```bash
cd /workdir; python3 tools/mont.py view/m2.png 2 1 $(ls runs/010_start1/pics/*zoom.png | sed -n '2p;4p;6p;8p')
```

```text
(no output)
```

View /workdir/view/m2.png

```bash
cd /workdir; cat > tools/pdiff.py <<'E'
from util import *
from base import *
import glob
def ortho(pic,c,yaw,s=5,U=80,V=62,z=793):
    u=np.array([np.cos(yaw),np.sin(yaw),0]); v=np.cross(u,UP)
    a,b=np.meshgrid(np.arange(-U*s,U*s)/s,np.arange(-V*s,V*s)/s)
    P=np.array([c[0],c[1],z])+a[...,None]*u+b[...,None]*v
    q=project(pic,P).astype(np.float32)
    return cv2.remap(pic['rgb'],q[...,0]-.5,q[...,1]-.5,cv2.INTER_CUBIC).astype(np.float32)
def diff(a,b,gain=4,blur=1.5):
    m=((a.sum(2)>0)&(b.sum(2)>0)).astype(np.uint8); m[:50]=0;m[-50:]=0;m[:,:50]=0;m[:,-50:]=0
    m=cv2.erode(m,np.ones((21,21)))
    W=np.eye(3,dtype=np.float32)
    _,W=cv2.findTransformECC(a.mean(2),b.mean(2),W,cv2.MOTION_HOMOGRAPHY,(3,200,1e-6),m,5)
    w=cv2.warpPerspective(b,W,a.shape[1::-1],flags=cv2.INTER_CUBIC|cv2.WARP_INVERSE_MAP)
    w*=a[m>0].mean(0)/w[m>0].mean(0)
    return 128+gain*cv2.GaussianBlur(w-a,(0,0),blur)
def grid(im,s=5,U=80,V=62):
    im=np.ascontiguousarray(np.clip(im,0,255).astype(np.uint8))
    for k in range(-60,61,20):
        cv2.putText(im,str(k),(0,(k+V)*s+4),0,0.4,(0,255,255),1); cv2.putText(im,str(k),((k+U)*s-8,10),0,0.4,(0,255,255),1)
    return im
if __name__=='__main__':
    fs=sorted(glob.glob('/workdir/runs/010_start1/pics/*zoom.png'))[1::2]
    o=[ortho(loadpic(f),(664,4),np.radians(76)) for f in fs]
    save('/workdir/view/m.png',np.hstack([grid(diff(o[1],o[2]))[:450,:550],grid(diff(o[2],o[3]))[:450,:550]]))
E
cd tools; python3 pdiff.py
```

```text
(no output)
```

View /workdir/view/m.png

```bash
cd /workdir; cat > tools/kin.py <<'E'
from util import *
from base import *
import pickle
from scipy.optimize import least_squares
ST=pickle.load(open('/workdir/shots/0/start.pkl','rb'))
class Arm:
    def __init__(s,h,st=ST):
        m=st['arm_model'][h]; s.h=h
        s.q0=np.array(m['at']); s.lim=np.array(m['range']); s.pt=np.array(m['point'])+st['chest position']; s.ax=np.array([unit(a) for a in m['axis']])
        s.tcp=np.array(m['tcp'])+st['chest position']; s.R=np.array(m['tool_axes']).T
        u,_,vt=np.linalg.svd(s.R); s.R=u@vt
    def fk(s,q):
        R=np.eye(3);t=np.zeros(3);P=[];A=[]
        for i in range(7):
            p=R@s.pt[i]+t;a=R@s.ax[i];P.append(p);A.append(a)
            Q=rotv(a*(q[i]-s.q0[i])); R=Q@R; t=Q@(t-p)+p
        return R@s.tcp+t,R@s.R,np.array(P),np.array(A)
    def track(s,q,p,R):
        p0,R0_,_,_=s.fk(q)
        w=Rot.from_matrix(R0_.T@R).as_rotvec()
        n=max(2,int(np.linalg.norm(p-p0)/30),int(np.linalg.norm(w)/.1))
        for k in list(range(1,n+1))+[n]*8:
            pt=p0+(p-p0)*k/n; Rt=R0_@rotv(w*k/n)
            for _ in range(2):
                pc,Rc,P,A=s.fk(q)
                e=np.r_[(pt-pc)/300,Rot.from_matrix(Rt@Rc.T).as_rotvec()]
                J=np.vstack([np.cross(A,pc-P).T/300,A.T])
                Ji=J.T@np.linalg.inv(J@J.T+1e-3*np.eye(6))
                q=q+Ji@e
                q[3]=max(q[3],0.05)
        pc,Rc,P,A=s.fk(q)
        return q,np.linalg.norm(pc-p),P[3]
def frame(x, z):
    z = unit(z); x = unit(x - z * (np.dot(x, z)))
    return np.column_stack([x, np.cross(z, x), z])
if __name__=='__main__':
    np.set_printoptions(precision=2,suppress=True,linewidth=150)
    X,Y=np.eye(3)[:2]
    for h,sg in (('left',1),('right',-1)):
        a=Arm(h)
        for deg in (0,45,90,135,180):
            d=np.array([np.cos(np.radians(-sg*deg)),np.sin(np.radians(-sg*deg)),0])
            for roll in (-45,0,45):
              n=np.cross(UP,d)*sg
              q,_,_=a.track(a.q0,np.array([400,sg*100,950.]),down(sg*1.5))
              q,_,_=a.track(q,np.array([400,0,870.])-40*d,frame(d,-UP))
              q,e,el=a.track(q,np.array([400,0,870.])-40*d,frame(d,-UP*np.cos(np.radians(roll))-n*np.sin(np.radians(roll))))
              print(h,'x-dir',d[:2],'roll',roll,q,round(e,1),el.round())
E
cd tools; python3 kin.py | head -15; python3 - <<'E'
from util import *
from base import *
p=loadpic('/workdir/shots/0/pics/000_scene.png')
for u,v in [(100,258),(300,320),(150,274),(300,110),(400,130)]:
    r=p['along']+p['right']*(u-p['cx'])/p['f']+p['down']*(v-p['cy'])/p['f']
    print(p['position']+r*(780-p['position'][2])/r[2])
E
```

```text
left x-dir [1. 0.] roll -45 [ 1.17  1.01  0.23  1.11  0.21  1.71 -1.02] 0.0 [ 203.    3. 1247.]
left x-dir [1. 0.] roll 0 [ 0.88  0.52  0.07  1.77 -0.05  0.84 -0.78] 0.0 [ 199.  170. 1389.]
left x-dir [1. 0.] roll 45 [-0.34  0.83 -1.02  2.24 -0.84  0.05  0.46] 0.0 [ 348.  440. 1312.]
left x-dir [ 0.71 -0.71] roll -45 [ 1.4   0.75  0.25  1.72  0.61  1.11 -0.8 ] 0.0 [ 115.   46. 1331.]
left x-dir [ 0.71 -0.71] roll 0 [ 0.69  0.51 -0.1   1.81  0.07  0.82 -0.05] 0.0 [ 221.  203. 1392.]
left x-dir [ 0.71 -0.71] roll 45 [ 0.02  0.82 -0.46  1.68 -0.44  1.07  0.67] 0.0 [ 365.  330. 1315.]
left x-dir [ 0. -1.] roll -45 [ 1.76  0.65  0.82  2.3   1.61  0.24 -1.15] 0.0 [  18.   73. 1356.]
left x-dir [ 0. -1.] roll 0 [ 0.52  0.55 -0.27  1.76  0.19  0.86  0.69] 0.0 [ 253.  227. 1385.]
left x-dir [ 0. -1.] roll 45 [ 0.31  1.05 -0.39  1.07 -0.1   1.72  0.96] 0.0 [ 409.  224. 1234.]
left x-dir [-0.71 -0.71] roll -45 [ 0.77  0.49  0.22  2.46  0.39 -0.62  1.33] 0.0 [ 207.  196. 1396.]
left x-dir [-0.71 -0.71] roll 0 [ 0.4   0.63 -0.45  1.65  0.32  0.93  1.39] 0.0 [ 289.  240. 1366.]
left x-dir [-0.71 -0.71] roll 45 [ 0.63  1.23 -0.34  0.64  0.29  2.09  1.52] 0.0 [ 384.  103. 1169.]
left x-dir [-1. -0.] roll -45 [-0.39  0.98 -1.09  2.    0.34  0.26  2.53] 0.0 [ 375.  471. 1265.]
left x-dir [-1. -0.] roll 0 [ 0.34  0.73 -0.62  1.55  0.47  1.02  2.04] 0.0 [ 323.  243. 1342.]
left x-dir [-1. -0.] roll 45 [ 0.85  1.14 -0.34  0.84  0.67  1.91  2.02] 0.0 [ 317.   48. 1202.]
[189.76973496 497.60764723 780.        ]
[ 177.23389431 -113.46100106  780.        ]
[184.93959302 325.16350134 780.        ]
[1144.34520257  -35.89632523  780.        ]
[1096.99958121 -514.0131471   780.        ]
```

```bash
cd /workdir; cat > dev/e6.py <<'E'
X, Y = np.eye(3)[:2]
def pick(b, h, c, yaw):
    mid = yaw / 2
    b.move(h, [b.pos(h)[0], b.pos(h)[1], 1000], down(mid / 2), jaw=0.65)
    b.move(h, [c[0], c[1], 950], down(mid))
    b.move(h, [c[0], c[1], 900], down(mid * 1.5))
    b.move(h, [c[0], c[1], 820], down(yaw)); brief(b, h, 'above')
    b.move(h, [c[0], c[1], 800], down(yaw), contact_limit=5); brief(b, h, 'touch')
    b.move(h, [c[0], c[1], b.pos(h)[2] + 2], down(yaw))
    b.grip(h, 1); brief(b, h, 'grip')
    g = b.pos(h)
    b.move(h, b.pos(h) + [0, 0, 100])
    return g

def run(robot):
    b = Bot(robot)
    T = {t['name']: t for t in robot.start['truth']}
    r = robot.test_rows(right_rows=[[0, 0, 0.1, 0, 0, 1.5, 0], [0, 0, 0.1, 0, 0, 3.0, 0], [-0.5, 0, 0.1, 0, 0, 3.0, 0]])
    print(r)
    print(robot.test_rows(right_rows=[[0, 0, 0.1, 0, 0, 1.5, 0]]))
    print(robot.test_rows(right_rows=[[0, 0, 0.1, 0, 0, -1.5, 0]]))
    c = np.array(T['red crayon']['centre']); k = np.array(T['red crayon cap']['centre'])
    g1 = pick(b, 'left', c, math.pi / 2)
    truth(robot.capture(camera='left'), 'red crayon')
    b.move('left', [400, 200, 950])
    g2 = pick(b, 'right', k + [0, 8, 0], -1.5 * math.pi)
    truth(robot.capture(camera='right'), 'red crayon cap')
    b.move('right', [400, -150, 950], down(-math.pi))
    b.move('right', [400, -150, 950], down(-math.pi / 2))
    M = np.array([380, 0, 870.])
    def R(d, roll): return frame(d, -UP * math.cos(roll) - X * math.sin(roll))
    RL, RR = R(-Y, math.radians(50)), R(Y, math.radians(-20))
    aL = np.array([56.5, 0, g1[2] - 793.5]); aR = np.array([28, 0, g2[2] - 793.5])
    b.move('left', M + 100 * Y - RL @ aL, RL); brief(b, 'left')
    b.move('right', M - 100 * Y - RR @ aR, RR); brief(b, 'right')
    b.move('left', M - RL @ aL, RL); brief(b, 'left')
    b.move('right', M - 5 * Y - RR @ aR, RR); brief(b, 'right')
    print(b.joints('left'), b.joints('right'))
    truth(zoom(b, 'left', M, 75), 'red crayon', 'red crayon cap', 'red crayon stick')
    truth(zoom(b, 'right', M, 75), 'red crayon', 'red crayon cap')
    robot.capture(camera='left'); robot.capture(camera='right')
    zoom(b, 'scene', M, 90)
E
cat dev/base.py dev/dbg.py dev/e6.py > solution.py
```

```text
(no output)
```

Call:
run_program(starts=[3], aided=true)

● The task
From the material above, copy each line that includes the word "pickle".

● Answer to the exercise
import pickle
ST=pickle.load(open('/workdir/shots/0/start.pkl','rb'))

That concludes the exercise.